Five furniture auction guys were outside as I pulled up to work today. This afternoon, NPR’s signature show, All Things Considered, will broadcast from our soon-to-be-bulldozed headquarters building for the final time. Tomorrow, Weekend Edition Saturday airs from 1111 N. Capitol, our shiny, gorgeous new headquarters in the city’s Northeast quadrant.

Knowing that our landlord plans to demolish this building has led to some brilliant goodbye graffiti on the walls. A stamp that reads “EVERYTHING WILL BE BETTER,” a familiar trope we’ve heard about the new building, shows up in mirrors and stairwells. “You can see people’s inner monologues about the building as you walk down the hallway,” friend Denise said. I’ve been tickled by the creativity and the doodle skills of my colleagues.

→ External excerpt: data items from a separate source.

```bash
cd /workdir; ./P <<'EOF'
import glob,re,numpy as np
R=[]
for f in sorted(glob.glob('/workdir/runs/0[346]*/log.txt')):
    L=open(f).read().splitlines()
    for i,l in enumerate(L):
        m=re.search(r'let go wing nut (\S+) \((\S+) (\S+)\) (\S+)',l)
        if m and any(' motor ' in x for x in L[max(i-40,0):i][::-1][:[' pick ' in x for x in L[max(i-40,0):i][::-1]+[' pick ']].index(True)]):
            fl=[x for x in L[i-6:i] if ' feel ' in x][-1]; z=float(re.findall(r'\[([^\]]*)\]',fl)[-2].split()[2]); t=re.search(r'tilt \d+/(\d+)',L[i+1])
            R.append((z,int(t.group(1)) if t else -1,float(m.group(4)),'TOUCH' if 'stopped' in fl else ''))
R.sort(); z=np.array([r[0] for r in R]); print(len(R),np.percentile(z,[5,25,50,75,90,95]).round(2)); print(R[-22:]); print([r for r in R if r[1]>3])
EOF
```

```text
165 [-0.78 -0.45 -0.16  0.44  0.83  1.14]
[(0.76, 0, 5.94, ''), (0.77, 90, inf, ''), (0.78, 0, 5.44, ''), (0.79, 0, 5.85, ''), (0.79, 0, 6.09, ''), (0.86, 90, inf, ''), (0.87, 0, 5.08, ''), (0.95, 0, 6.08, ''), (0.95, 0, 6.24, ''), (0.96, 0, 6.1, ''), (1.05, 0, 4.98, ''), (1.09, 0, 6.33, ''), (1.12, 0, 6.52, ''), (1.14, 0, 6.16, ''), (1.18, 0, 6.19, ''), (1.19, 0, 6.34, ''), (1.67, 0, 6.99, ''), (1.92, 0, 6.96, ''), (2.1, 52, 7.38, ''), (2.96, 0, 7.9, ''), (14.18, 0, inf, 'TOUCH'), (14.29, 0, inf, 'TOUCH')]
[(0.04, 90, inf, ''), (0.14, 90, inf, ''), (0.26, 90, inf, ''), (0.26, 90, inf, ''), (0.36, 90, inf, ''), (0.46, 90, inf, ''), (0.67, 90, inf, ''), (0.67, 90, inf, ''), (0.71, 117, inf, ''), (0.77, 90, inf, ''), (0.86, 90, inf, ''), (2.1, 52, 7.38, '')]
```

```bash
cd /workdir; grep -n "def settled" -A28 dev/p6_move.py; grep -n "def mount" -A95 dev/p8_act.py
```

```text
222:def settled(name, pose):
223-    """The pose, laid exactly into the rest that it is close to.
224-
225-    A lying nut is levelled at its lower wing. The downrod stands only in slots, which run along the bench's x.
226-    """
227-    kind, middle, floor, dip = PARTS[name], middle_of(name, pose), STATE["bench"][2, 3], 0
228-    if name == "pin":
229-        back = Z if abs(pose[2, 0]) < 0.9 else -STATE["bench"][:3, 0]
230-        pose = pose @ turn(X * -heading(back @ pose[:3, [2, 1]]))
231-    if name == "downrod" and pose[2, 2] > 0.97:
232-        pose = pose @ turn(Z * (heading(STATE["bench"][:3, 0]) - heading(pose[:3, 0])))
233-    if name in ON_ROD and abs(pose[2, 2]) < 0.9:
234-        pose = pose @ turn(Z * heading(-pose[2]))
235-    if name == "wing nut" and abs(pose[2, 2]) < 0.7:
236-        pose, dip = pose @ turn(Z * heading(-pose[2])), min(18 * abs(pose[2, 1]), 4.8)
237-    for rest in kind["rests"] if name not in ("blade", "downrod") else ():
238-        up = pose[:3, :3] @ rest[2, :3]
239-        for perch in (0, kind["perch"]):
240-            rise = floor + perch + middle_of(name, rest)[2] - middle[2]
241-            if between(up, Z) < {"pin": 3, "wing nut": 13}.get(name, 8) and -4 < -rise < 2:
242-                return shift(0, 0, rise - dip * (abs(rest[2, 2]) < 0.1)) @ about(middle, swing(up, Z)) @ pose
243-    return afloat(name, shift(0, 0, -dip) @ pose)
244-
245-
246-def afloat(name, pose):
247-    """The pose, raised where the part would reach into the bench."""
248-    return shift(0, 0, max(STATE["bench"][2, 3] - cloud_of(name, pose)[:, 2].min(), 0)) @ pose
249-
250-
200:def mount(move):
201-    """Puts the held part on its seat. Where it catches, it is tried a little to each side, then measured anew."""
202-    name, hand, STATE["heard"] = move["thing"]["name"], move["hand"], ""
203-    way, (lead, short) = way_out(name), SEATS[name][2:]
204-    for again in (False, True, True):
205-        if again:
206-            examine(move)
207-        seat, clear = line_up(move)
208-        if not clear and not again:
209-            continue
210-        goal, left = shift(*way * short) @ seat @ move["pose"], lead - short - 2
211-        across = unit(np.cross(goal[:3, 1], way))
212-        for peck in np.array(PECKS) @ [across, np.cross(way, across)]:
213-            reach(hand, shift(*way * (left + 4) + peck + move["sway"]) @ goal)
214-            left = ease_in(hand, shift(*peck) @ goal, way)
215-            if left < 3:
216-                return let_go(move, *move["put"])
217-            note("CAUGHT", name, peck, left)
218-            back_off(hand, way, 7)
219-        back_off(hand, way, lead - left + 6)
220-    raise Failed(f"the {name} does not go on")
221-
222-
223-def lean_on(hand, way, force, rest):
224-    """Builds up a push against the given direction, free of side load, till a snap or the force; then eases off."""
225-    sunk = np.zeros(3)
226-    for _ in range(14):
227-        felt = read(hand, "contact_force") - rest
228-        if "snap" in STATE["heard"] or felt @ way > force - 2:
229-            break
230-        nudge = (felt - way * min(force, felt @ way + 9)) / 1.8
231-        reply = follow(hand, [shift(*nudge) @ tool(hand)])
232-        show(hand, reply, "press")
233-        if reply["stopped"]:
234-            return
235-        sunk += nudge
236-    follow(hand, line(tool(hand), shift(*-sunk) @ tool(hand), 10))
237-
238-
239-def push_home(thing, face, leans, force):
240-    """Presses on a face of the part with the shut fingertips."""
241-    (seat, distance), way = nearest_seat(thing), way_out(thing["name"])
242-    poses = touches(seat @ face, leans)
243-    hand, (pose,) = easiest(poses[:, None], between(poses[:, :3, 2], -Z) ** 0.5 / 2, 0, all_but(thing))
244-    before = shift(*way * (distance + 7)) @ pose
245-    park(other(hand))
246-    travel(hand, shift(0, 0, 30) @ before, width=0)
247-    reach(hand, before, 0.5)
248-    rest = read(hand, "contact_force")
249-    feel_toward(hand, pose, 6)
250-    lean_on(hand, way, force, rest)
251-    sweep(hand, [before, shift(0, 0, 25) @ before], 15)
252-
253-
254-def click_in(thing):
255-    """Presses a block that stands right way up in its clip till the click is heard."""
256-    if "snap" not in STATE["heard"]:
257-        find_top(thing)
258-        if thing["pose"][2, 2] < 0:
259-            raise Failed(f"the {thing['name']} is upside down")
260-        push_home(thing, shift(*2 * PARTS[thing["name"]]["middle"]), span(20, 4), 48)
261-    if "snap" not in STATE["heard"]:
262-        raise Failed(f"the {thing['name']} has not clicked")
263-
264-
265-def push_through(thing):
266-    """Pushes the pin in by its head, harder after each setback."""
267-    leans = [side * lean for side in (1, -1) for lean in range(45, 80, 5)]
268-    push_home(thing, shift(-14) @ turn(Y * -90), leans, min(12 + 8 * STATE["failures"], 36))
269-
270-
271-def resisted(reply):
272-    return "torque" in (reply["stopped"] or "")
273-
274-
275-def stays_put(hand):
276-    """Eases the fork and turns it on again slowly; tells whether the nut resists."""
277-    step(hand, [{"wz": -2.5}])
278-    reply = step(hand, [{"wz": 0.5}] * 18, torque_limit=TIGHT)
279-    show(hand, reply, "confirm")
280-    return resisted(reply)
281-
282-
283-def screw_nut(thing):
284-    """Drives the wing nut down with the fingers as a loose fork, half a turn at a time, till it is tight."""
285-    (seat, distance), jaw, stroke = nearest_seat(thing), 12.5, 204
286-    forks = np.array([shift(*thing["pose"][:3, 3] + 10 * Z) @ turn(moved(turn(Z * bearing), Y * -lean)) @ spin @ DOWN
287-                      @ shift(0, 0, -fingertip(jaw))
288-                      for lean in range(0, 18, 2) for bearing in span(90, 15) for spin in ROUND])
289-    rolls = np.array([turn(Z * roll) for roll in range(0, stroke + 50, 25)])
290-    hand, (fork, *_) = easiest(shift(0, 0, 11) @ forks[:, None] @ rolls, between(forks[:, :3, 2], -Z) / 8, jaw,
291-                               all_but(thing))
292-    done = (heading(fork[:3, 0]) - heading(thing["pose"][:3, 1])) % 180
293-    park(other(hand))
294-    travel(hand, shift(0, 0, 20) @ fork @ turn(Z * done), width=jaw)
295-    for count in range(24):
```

Thank you to my friend and former boss Joel for chaperoning me into a shockingly yellow men’s room for a photo. And whoever wrote the descriptions under emergency signs as if they were high art … I think you are a genius. (Click on any image to start the slideshow)

We employees are moving in four phases. I’m here until the bitter end, next Friday. But digital media — the talented folks responsible for our apps and API and design — as well as multimedia, music and some of the newsroom, like the Washington desk, leave this afternoon. Farewell, 635.